Quantum computing (which has very little to do with the parent article) will change the way we think about computationally "hard" problems. Things like prime factorization, things like NP-completeness, things like cryptography.
But quantum computing will not replace the general-purpose Turing-complete model of computation we currently use. We will more likely see the idea of a quantum-coprocessor, something that you can interact with through a conventional CPU.
The problem with quantum computing involves the complexity of doing simple tasks... Yeah, it can factor absolutely mind-boggling numbers in one unit of time. It also takes that same one unit of time to figure out 1 + 1 = 2. The problem there involves the length of that unit of time - Between loading a state onto a set of qubits, them almost instantanously solving the problem, then reading the state off of them, you could have done potentially billions of cycles of normal CPU ops (no, I don't have a time-scale to quote for this, but I would consider it exceedingly optimistic to hope we eventually get it down to the millisecond level).
This development has so much potential because it points to a very, very major leap in the size of what we would currently consider a transistor... From 90nm, used by Intel and AMD's absolute latest mass-production facilities, down to a few nanometers. This means lower power requirements, faster CPU clocks, and much better areal density of functional units (getting down into the range of a few dozen atoms per switch, rather than hundreds of thousands at 90nm). The linked article also vaguely alludes to easier manufacturing techniques, but skimps on that one.
Overall, I consider your comment one of the most insightful I've ever read on Slashdot.
;-)
If they had cross-bar latch-based systems they wouldn't be have been using transistors in the first place.
We still use vacuum tubes and electromechanical relays alongside transistors. Perhaps crossbar latch technology simple can't handle large enough currents to interface well with the macroscopic world, so the aliens needed to use transistors to switch relatively massive currents up into the microamps...
So, no doubt in another 50 years, we'll find another layer of alien tech we have finally reached the manufacturing capability of making use of, and we can get down to using some cool property of the d orbital geometry as stressed in negative Scandium ions. No doubt the NSA's xenoassimilatory researchers missed this at the present time, since they considered it a mere impurity in the semiconductor substrate.

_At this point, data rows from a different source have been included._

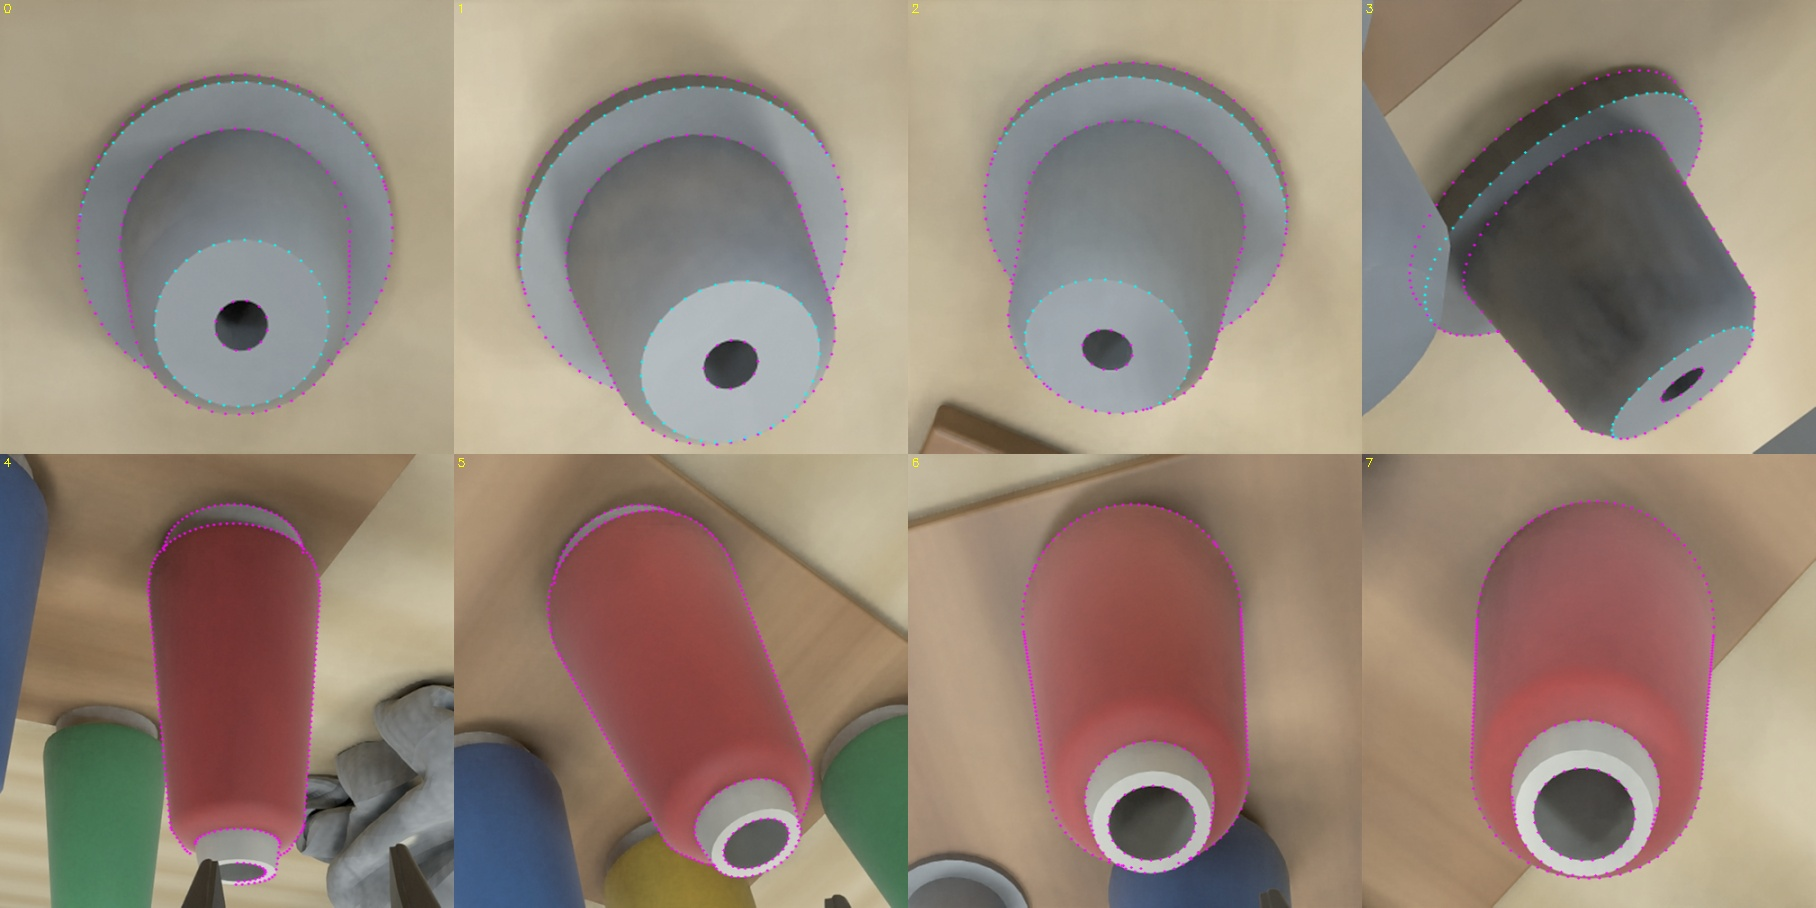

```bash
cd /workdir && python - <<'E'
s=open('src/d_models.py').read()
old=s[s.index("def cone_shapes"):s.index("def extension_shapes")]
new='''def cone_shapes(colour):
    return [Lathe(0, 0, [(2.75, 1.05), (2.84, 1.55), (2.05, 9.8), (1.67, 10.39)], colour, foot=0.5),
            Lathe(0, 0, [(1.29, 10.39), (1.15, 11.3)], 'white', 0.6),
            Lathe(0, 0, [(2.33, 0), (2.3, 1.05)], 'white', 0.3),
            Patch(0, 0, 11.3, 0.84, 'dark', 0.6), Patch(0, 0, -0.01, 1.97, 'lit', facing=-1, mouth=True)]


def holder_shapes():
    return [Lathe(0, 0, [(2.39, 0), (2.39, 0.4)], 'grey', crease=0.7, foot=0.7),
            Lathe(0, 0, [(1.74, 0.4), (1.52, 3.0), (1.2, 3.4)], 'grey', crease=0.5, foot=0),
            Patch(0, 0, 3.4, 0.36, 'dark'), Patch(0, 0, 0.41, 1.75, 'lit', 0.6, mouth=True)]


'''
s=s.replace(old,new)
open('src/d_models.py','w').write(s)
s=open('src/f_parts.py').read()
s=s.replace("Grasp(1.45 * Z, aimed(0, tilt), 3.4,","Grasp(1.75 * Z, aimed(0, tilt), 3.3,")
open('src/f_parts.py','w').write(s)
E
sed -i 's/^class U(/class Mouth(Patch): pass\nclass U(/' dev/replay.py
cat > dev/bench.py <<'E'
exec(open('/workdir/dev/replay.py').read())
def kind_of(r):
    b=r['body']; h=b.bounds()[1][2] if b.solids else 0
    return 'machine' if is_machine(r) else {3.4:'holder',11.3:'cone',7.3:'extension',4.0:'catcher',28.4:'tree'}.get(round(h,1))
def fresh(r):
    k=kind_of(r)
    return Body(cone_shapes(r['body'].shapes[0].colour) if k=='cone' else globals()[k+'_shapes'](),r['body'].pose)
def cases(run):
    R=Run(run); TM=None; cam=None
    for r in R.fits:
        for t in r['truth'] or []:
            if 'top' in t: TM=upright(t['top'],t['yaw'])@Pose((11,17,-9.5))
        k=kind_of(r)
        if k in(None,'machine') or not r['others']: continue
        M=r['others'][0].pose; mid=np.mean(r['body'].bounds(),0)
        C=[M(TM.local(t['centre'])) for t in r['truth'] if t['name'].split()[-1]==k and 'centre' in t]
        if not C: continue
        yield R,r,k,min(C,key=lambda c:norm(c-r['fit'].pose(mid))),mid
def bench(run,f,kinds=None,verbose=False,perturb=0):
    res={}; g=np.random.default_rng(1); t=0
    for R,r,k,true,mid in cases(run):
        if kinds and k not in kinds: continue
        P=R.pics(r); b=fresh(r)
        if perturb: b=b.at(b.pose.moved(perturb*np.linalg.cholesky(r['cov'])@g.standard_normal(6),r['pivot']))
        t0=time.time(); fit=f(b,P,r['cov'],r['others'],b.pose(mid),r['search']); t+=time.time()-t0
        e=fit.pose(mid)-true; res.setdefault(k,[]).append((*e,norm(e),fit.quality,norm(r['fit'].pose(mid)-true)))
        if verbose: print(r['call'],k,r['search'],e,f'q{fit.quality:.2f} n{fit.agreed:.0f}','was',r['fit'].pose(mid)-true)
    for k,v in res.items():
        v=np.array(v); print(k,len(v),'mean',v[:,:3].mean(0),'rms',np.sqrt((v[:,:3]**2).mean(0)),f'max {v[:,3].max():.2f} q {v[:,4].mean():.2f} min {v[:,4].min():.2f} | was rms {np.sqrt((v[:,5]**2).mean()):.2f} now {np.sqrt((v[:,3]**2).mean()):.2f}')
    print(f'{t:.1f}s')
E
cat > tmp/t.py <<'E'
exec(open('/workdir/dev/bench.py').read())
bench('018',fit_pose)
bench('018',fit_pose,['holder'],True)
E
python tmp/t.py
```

Sadly, I don't think it is. Browse around that site more, and you'll find all kinds of ridiculous conspiracy-theory crap. I like a good conspiracy theory as much as the next Slashdotter, but this site is just plain ridiculous, and it also seems outright contradictory. There's a big section there on how evolution is bunk and creationism is correct; that doesn't fit too well with the notion of UFOs and alien technology.
"...this thing is not a transistor... hence, end of moore's law."
If you look at the orignial paper, Moore is talking about "components," not specifically "transistors." There's no semantic reason why this couldn't continue to apply to the new technology.
The amount of computing that can be called "brute force" varies enourmosly between different problems.
For instance take the problem that Gauss is presumed to have solved in elementary school: add all numbers from 1 to 100. Gauss realized that the sequence can be broken into 50 pairs, 1 and 100, 2 and 99, etc, every which one adds to 101, so the answer is 101*50=5050. That's one example where we know one simple logical solution that takes much less computing effort than the more obvious addition of every number in the series.
OTOH, there are many other problems for which the only logical solution known requires a lot of computation. One well-known example is the four-color map theorem. Do you really believe that this theorem has been proved with "just" brute force, without the use of "science"?
I'm not an expert in the field, so I might be talking bullshit here, but as I understand it, there are problems in group theory where one can demonstrate formally that the only solution requires an amount of computation that's suspiciously close to "brute" force. The four-color map problem I mentioned required 1200 hours of computation when it was first solved in 1975.